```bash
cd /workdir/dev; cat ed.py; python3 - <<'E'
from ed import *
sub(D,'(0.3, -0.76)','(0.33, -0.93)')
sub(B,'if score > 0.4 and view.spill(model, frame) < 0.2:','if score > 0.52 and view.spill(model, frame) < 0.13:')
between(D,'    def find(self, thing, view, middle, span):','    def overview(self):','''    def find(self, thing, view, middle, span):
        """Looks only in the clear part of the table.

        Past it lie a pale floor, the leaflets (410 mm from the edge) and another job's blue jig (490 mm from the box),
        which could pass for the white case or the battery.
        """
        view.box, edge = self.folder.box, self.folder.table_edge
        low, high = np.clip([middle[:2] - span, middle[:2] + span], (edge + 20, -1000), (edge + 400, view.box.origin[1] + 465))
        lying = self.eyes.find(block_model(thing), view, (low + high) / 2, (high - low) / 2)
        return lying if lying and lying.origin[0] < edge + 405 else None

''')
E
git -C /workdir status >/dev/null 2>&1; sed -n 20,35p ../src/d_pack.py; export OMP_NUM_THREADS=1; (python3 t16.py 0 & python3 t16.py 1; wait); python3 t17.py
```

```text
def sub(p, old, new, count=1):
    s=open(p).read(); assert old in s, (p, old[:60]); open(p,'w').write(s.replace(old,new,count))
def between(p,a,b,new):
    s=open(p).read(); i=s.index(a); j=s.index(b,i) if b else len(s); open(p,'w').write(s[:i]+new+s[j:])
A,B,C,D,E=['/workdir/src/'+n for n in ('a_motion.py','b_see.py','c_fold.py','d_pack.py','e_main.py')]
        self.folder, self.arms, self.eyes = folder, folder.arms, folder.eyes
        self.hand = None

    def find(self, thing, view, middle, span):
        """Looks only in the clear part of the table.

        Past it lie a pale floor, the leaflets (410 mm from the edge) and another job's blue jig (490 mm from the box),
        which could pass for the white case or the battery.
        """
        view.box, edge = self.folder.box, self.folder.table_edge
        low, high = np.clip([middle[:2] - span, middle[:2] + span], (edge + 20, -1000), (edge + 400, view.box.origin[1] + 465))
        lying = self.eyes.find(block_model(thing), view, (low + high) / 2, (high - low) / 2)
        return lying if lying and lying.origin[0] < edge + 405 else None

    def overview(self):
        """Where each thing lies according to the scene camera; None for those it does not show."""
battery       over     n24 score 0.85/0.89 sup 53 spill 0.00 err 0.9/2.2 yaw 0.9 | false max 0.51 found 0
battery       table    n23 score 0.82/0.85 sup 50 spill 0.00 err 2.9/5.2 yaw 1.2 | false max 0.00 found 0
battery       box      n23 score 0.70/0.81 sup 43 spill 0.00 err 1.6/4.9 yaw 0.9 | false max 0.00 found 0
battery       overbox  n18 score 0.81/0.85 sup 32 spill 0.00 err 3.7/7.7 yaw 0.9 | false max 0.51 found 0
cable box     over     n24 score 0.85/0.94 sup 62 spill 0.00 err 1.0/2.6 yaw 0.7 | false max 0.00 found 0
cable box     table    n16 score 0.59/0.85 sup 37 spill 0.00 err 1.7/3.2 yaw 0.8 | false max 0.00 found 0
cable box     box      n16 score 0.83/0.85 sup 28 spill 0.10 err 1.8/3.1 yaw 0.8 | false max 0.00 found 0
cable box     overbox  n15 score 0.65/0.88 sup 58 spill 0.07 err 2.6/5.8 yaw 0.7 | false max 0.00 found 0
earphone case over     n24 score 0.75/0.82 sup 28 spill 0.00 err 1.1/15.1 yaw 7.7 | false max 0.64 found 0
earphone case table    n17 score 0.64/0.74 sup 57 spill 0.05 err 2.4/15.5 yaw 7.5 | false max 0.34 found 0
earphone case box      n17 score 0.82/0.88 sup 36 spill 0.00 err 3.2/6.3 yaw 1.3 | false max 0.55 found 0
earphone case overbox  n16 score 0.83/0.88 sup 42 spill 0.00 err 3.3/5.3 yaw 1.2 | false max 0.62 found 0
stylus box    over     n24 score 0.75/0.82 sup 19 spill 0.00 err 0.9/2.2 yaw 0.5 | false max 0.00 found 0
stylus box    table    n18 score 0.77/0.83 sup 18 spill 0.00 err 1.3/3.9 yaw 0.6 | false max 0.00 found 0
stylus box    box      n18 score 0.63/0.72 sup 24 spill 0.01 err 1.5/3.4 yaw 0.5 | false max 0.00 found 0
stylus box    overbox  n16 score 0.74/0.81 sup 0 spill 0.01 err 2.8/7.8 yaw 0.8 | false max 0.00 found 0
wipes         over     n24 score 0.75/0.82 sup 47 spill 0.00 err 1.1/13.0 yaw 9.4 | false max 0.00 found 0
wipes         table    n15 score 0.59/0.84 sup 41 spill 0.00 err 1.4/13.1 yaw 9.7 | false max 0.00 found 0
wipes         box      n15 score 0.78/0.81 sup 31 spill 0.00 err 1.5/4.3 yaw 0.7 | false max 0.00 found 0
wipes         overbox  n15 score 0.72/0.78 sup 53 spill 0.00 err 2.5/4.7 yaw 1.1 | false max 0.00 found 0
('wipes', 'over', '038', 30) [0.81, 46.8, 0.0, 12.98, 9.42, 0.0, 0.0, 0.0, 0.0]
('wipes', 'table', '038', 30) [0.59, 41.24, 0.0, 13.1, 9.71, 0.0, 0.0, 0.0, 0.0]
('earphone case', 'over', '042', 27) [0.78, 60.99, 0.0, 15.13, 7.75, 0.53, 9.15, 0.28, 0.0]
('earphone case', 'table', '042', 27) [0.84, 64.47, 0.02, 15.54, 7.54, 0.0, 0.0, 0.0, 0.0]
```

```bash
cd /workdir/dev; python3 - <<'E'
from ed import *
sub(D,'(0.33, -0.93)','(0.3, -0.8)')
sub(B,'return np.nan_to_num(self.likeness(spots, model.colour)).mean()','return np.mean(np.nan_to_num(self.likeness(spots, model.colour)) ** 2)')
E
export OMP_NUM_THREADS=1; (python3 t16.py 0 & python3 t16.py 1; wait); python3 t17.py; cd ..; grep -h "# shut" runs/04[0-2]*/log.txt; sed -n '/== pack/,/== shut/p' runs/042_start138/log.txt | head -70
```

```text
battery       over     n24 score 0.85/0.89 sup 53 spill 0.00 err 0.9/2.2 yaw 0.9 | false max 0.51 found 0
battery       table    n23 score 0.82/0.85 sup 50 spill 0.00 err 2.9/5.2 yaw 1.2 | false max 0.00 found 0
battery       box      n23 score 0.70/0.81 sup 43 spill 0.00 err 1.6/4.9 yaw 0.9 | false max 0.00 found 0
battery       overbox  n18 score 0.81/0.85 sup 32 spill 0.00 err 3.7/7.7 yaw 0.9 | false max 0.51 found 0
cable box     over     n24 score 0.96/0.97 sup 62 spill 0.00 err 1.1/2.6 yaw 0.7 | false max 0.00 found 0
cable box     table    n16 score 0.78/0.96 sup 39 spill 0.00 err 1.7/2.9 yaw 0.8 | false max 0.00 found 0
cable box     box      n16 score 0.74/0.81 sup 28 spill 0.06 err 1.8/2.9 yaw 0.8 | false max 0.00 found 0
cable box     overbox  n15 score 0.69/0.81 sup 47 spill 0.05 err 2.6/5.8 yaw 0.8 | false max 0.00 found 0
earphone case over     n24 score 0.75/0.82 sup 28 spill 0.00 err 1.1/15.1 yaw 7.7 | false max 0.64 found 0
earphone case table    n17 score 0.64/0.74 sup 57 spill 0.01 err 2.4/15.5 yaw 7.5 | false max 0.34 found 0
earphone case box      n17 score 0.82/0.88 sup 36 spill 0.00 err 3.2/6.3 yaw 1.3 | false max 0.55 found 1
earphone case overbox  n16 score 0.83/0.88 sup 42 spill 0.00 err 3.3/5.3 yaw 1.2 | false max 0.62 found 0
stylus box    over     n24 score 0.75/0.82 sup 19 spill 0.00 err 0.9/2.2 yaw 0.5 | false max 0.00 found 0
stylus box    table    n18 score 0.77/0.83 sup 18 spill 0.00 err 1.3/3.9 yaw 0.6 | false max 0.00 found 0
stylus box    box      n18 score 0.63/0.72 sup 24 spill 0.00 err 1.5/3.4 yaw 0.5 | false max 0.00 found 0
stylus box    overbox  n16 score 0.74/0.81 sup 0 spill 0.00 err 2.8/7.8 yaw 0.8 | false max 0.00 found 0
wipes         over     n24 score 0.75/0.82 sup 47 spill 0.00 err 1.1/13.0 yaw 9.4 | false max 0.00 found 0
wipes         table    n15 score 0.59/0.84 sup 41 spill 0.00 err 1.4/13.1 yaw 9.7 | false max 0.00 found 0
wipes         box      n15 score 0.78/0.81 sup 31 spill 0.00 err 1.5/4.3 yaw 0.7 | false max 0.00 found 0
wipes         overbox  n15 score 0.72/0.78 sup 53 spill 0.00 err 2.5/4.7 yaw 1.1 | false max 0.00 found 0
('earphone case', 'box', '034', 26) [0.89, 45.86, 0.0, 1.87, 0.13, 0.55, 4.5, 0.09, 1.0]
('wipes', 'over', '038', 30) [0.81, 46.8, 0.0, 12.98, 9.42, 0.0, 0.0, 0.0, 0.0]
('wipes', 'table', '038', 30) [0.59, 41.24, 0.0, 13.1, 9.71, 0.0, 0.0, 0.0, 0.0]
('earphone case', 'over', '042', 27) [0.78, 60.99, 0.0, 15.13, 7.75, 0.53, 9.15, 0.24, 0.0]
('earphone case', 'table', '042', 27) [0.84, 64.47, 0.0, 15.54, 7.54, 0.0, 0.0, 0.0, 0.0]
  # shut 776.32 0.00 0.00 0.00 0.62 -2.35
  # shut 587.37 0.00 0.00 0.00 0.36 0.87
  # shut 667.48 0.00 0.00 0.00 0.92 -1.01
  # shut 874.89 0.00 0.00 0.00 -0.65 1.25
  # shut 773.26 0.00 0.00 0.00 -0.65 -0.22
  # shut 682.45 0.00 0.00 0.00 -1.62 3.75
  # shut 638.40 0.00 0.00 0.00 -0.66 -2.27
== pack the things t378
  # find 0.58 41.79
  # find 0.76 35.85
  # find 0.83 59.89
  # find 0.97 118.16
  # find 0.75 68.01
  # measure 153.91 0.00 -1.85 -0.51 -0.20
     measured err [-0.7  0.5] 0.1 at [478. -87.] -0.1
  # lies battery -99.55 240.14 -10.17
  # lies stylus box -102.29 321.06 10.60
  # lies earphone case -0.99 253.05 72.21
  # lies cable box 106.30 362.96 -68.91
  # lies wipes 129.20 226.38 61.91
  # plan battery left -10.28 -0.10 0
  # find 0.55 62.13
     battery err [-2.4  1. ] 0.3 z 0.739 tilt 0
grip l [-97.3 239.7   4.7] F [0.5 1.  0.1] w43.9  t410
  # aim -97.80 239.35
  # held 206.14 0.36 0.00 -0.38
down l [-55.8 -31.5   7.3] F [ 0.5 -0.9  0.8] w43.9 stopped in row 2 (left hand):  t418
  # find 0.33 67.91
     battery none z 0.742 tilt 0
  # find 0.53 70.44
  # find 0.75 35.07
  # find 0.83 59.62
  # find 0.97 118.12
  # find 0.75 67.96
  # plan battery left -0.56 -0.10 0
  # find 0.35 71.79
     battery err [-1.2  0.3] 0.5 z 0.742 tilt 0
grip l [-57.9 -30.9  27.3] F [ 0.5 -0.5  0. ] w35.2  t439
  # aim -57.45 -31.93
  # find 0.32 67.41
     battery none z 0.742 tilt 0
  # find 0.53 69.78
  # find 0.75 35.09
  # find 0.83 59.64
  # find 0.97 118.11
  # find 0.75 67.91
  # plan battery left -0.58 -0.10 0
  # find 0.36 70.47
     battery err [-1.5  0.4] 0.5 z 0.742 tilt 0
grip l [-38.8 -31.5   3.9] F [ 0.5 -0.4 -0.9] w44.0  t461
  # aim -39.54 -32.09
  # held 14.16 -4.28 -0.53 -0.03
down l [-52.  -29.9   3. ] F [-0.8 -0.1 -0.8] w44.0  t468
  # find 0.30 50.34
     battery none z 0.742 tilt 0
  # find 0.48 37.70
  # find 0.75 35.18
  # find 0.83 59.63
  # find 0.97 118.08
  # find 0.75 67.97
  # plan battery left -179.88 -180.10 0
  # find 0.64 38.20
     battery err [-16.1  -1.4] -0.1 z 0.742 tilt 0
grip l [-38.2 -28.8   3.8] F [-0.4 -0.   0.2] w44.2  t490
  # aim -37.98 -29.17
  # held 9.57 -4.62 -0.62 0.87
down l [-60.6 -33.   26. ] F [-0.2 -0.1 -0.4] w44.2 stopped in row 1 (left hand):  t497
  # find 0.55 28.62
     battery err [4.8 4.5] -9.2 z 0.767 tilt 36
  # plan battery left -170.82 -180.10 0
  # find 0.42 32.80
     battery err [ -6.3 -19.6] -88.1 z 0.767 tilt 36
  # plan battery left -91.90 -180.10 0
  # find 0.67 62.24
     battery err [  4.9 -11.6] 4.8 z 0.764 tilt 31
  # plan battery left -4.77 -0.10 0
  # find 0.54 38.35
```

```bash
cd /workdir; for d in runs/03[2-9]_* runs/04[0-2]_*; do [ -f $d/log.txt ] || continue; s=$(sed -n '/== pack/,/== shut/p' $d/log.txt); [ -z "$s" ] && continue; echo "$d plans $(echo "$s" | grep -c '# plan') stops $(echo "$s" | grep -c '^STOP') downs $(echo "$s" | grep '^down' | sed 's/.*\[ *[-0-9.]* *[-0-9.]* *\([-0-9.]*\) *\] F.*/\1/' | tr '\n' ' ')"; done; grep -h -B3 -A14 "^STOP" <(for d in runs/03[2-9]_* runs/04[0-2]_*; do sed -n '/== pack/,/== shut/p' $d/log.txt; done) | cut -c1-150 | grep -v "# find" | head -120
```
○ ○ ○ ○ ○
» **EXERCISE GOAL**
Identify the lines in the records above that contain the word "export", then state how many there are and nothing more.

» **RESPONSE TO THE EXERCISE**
2